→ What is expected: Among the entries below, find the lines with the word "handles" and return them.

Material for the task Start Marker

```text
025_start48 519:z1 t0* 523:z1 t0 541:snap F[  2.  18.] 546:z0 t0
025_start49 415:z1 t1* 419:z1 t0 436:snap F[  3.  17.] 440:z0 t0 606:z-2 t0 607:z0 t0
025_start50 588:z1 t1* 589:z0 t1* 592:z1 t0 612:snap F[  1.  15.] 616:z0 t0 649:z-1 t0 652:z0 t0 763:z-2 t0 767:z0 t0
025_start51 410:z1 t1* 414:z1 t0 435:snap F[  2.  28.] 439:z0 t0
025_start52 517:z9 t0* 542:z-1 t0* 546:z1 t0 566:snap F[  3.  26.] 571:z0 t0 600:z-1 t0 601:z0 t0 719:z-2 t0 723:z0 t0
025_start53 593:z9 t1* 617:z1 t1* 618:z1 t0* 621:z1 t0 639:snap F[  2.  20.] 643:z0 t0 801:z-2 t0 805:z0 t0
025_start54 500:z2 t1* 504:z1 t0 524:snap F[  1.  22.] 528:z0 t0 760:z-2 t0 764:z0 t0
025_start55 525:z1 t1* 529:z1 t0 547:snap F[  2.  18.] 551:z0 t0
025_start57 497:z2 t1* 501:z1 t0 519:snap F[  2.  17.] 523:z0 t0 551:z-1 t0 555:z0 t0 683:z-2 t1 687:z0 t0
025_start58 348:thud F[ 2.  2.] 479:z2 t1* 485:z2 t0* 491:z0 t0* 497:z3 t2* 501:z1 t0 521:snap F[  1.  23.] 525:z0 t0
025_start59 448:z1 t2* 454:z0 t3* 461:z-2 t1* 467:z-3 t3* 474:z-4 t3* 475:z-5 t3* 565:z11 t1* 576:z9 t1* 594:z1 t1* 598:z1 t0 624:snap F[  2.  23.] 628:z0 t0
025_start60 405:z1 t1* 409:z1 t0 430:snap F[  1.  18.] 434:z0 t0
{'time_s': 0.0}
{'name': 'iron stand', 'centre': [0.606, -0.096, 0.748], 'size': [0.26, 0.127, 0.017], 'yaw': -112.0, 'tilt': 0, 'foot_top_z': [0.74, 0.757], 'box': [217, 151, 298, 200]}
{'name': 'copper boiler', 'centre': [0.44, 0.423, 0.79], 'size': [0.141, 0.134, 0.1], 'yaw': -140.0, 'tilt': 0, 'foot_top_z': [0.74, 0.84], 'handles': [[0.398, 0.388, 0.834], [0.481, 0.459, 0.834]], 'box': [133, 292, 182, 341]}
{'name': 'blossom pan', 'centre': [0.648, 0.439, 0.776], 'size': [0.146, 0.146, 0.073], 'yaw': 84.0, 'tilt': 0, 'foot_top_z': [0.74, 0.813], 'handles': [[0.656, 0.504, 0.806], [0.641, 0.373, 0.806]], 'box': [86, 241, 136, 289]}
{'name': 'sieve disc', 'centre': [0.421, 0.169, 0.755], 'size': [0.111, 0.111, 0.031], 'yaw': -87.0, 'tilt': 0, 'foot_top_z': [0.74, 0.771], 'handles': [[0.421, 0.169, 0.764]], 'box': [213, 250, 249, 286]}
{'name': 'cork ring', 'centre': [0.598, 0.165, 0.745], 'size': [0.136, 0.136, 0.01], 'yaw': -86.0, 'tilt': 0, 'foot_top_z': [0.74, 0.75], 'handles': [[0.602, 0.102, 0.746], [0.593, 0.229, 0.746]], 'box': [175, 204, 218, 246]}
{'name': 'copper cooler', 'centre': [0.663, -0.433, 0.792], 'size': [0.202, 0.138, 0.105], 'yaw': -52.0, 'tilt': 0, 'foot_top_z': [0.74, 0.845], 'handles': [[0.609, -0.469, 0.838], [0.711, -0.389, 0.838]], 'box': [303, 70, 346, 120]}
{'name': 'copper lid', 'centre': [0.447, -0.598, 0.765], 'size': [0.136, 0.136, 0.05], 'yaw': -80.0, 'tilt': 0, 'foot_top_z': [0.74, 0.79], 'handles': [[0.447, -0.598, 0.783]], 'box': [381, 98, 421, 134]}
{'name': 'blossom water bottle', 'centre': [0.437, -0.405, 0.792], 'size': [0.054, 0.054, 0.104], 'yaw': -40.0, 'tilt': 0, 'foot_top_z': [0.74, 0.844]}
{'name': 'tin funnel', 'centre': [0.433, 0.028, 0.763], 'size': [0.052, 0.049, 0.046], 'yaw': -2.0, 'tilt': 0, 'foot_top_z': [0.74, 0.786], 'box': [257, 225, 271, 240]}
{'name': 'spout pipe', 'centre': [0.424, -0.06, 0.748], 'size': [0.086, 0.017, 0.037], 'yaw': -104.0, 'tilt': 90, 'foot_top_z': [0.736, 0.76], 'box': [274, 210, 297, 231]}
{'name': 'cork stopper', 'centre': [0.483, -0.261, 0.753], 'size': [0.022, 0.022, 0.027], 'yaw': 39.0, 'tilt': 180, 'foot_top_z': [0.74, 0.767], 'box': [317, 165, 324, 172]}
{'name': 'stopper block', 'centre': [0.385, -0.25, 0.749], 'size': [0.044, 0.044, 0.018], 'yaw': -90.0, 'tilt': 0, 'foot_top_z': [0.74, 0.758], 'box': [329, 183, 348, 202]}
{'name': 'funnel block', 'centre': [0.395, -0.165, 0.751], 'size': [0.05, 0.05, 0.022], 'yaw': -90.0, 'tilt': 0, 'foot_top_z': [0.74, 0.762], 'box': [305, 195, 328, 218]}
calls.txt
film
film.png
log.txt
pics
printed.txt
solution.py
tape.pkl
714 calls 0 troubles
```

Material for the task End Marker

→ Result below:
{'name': 'copper boiler', 'centre': [0.44, 0.423, 0.79], 'size': [0.141, 0.134, 0.1], 'yaw': -140.0, 'tilt': 0, 'foot_top_z': [0.74, 0.84], 'handles': [[0.398, 0.388, 0.834], [0.481, 0.459, 0.834]], 'box': [133, 292, 182, 341]}
{'name': 'blossom pan', 'centre': [0.648, 0.439, 0.776], 'size': [0.146, 0.146, 0.073], 'yaw': 84.0, 'tilt': 0, 'foot_top_z': [0.74, 0.813], 'handles': [[0.656, 0.504, 0.806], [0.641, 0.373, 0.806]], 'box': [86, 241, 136, 289]}
{'name': 'sieve disc', 'centre': [0.421, 0.169, 0.755], 'size': [0.111, 0.111, 0.031], 'yaw': -87.0, 'tilt': 0, 'foot_top_z': [0.74, 0.771], 'handles': [[0.421, 0.169, 0.764]], 'box': [213, 250, 249, 286]}
{'name': 'cork ring', 'centre': [0.598, 0.165, 0.745], 'size': [0.136, 0.136, 0.01], 'yaw': -86.0, 'tilt': 0, 'foot_top_z': [0.74, 0.75], 'handles': [[0.602, 0.102, 0.746], [0.593, 0.229, 0.746]], 'box': [175, 204, 218, 246]}
{'name': 'copper cooler', 'centre': [0.663, -0.433, 0.792], 'size': [0.202, 0.138, 0.105], 'yaw': -52.0, 'tilt': 0, 'foot_top_z': [0.74, 0.845], 'handles': [[0.609, -0.469, 0.838], [0.711, -0.389, 0.838]], 'box': [303, 70, 346, 120]}
{'name': 'copper lid', 'centre': [0.447, -0.598, 0.765], 'size': [0.136, 0.136, 0.05], 'yaw': -80.0, 'tilt': 0, 'foot_top_z': [0.74, 0.79], 'handles': [[0.447, -0.598, 0.783]], 'box': [381, 98, 421, 134]}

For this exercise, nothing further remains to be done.